Цезарь, по-видимому, не хотел приближаться к нам, и оставил тысячи две шагов расстояния между своим лагерем и подножием нашей горы.
На следующий день мы увидели на римских валах большую толпу в красных плащах и шлемах с большими султанами. Это начальники смотрели на наш город, складывая руки в виде трубы, чтобы лучше видеть при ослепляющем сиянии снега. По их движениям было совершенно ясно, что они находятся в нерешительности. Может быть, они удивлялись, как сильно укреплён город и какое множество у него защитников.
Во второй день римляне не двигались с места, но зато ночью они наделали нам хлопот. В то время как мы крепко спали, завернувшись в плащи, ногами к кострам, сторожевые вдруг подняли тревогу. Внизу, в ущелье, разделявшем нас в южном направлений со скалой, названной нами Белой, послышались победоносные крики и стоны отчаяния. Протерев глаза, мы увидели на снегу Белой скалы кое-где людей, перебегавших, как муравьи. Были это галлы или римляне, мы не знали.
Вскоре к нам прибежало несколько человек из наших, в крови, в грязи, со сломанным оружием и задыхаясь от крутого подъёма.
Цезарь, воспользовавшись тёмной ночью, поднялся на Белую скалу, где нами был поставлен маленький отряд, и отбросил его в ущелье. К утру этот холм уже был окопан римлянами и превращён во второй их лагерь, только меньших размеров.
В течение дня между двумя лагерями римляне прокопали ров; следовательно, сообщение между двумя лагерями было совершенно свободное. Солдаты ходили, прикрытые валом, из-за которого виднелись только верхушки их шлемов.
Таким образом одна сторона нашего города была совершенно отрезана, но остальные три оставались свободными.
VI. Литавик-эдуй
Однажды утром мы заметили сильное движение в обоих римских лагерях. Гонцы носились туда-сюда, и лагеря обменивались знаками; стража была удвоена.
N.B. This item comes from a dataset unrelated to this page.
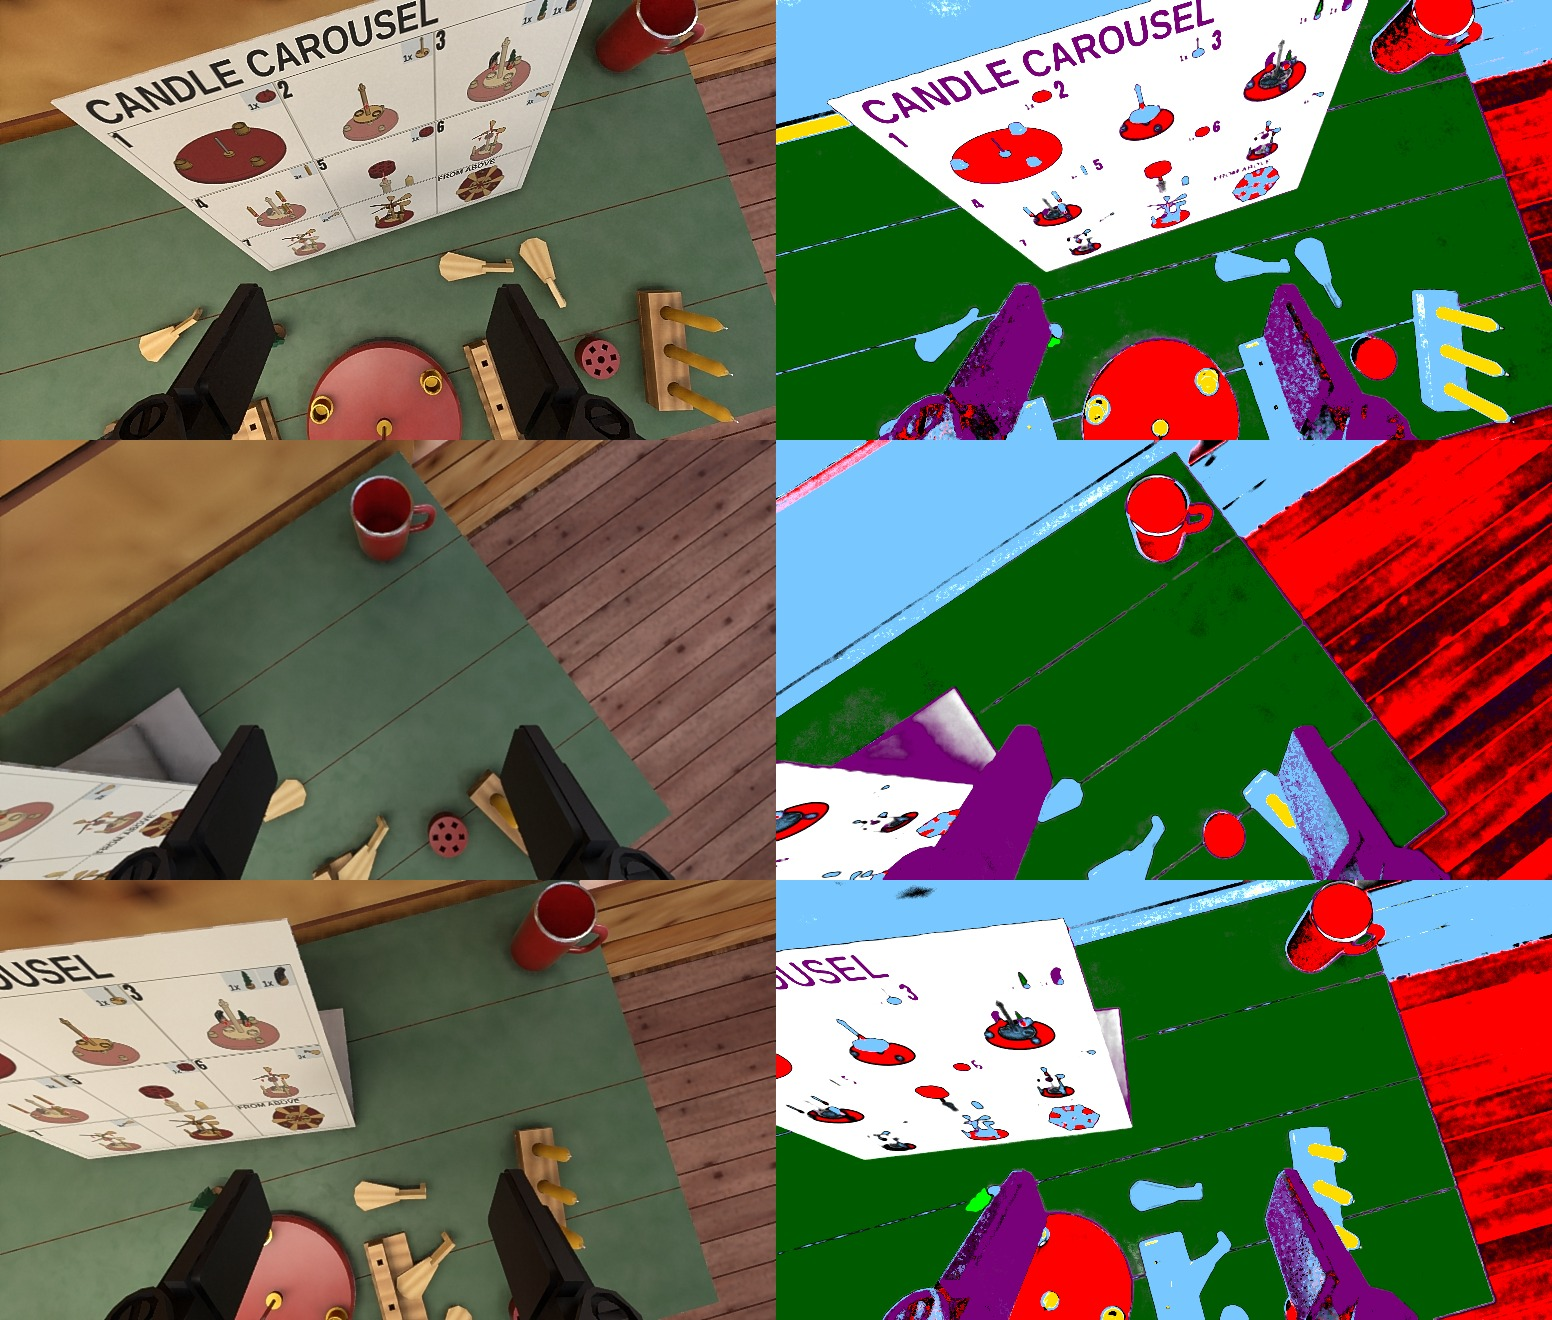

Верцингеторикс решился напасть на Белую скалу, но попытка не удалась. Мы захватили, однако, несколько человек.
Этих людей мы не убили, а привели к Верцингеториксу. Им обещали даровать жизнь, если они скажут правду, и смерть самую ужасную, если они будут лгать.
— Что делается у вас в лагере? — спросил Верцингеторикс.